Ovidie et Diglee : « Désirable mais pas trop active », ces doubles injonctions faites aux filles

Dans « Tu n’es pas obligée », guide pédago et féministe, l’auteure et réalisatrice Ovidie retrouve l’illustratrice Diglee pour livrer quelques bons conseils aux adolescentes à l’aube de leur vie sexuelle.
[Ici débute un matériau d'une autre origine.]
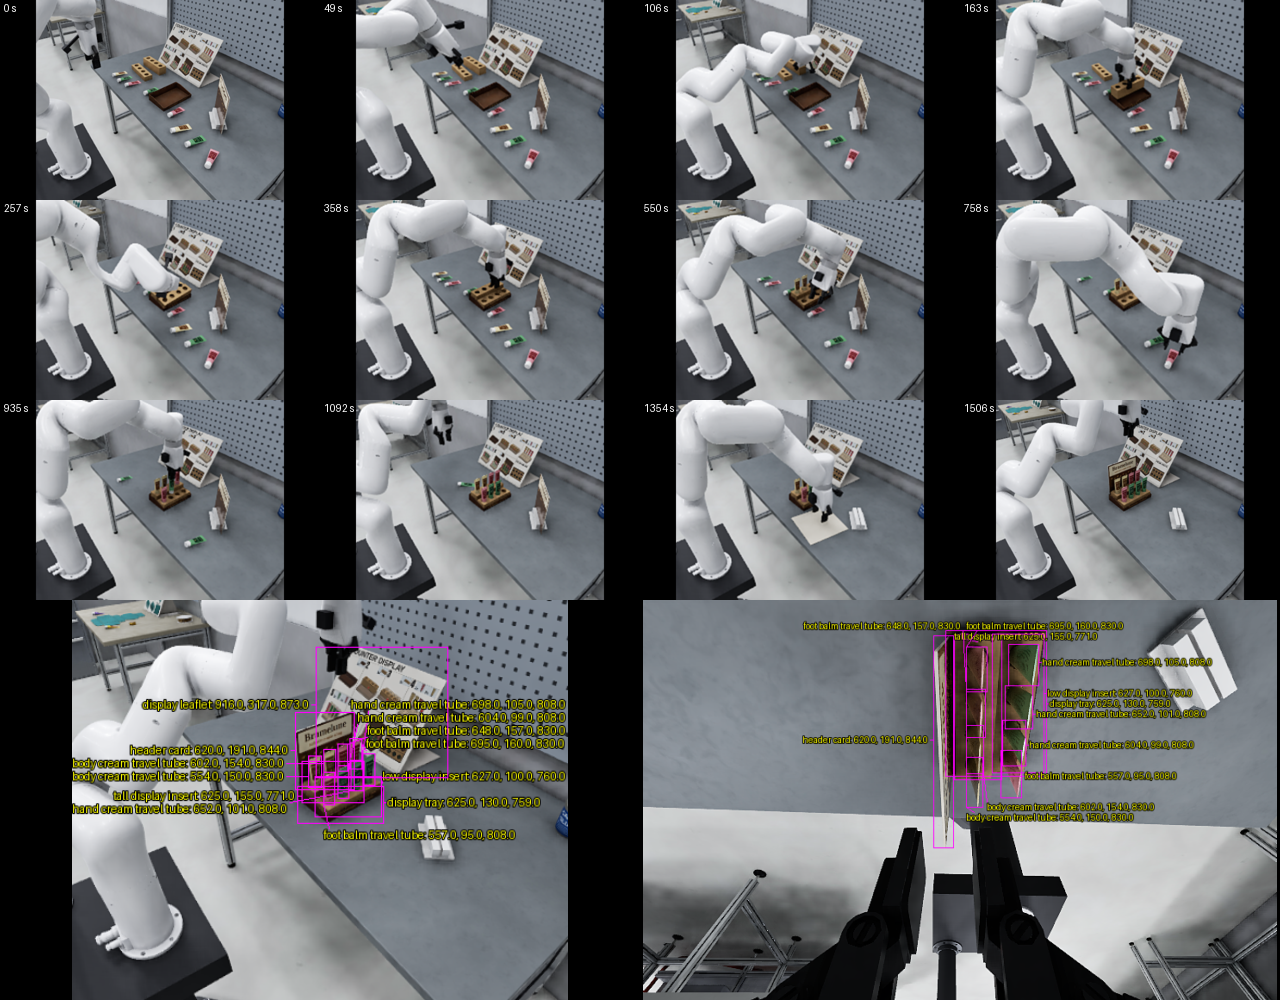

Après « Libres », « Baiser après #MeToo », Ovidie et Diglee s’attaquent aux injonctions faites au corps et à la sexualité dans « Tu n’es pas obligée », en s’adressant plus particulièrement aux adolescentes. Face au retour de bâton antiféministe, les autrices misent tout sur la génération qui vient. Dialogue.

« Tu n'es pas obligé », 
d'Ovidie et Diglee, 
éditions la Ville brûle, 
76 pages, 12 euros

« Tu n’es pas obligé »,
d’Ovidie et Diglee,
éditions la Ville brûle,
76 pages, 12 euros

Votre nouveau livre décortique les injonctions liées au corps, aux normes, aux relations sexuelles. Comment définiriez-vous une injonction ?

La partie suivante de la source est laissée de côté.